December 3, 2008

Marbles campaigners honoured

Posted at 10:47 pm in Acropolis, Elgin Marbles, New Acropolis Museum

Three academics who have helped in the restitution of Parthenon fragments to Greece have been honoured at a ceremony at the New Acropolis Museum.

Athens News Agency

Parthenon Marbles

Culture Minister Mihalis Liapis on Tuesday addressed an event held at the new Acropolis Museum in honour of three academics who have made great contributions to the effort for the return of the Parthenon Marbles currently held at the British Museum in London.

The three are Prof. Tonio Holscher, professor of Classical Archaeology at the University of Heidelberg in Germany, Prof. Louis Godart, advisor to the Italian President for the Conservation of Artistic Patrimony and professor of Mycenean Philology at Federico II University of Naples, and Prof.
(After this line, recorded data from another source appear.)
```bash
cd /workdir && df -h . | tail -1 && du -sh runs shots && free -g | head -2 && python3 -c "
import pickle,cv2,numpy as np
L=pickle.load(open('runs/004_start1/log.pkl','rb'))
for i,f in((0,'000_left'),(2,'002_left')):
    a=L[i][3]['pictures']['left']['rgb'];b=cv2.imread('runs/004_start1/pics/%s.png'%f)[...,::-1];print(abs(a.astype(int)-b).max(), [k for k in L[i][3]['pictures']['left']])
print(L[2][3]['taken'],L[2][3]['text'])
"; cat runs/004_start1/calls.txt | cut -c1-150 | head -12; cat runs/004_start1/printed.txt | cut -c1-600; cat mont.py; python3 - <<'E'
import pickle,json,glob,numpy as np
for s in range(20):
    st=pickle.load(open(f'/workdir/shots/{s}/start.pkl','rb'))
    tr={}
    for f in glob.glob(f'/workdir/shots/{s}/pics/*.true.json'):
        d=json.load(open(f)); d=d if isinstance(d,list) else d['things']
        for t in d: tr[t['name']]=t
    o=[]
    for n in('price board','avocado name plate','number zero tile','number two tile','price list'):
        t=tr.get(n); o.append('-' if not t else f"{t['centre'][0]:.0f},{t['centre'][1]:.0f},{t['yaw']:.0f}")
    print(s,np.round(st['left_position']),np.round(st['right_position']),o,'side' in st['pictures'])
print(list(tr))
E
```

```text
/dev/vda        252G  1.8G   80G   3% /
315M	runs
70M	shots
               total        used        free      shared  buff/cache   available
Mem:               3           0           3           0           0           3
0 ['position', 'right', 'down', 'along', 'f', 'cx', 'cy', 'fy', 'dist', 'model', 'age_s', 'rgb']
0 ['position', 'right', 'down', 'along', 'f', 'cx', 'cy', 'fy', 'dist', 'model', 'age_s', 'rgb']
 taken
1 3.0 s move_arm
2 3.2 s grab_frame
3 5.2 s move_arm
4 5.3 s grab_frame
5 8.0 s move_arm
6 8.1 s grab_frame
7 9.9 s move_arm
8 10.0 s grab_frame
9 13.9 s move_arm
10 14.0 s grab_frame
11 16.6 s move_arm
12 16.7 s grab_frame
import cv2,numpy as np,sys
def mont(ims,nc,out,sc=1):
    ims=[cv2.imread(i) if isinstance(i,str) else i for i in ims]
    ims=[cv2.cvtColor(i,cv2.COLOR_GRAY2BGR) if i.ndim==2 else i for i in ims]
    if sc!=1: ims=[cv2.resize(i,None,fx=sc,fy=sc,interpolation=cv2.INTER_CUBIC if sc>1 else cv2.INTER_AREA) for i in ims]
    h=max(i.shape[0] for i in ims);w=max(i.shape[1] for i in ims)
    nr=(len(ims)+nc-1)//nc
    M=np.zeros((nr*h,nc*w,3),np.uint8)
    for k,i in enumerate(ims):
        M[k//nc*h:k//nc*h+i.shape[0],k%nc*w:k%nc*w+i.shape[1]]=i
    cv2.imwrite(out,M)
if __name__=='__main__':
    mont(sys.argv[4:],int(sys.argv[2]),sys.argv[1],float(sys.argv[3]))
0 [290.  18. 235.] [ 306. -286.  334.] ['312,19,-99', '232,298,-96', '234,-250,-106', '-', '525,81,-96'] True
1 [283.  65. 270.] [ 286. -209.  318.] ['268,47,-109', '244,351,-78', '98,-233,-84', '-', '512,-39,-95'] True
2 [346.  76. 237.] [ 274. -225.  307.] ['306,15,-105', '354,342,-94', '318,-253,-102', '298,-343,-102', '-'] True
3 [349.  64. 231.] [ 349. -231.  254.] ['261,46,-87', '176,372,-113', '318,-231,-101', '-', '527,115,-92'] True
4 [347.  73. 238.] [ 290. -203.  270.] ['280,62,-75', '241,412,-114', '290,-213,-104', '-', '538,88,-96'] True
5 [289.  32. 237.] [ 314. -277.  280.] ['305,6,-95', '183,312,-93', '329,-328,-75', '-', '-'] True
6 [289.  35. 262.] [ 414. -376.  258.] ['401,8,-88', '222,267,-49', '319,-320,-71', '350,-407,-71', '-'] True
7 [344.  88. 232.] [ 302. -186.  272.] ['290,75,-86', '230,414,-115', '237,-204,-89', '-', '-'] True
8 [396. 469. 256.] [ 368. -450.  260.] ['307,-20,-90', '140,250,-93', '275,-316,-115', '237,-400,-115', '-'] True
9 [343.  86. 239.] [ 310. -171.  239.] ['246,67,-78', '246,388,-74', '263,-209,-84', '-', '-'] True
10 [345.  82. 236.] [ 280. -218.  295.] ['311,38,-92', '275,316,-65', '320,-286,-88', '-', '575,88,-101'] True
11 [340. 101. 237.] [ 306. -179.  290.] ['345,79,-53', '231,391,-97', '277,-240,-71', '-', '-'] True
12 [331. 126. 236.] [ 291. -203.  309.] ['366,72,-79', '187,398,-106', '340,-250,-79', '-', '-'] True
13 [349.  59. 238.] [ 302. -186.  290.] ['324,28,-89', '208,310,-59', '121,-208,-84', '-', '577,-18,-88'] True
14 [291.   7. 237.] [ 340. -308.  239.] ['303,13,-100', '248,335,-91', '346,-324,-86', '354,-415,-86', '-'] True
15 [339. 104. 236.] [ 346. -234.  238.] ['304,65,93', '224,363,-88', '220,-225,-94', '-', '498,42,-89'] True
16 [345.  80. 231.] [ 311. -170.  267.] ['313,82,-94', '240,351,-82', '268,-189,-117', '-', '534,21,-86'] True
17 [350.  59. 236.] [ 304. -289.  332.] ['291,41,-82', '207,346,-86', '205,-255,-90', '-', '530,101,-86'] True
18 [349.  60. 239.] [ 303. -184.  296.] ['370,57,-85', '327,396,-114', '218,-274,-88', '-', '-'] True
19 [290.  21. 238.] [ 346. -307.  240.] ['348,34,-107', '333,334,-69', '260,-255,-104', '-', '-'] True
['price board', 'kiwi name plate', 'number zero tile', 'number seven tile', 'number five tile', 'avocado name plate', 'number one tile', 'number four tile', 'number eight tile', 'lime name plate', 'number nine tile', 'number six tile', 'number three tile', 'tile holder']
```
Antonia Sofikitou, who is chair of the Italian Committee for the Return of the Parthenon Marbles and teaches Modern Greek Literature at the University of Palermo.

Liapis praised the “inestimable contribution” made by the three to Greece’s efforts to bring back the sculptures removed from the frieze of the Parthenon and taken to London by Lord Elgin in the early 19th century, so that they can be reunited with the rest of the world-famous monument.

According to the minister, the three academics were “citizens of the world” and “ambassadors of the ancient Greek spirit”.

Tuesday’s event at the Acropolis Museum also coincided with the return from Sweden of an architectural fragment taken from the Athens Acropolis, which was returned by an ordinary Swedish citizen who had inherited the fragment from her Austrian grandfather, a soldier during the Second World War. It was returned via the Swedish Committee for the Return of the Parthenon Marbles, which the woman originally contacted.

The marble fragment bears wavy carvings, similar to those found on the capitals of ancient columns, and an inscription saying “souvenir from the Athens Acropolis” in the form of modern Greek known as “katharevousa” that was quite widely used in the 19th and early 20th centuries. Its return to Greece will allow it to be studied and properly dated.

During his address, Liapis also announced the results of a UNESCO intergovernmental committee meeting for promoting the return of cultural assets to their country of origin, which decided to adopt a resolution that recognises and underlines the need to return cultural items to their country of origin, especially those considered to be of outstanding global importance.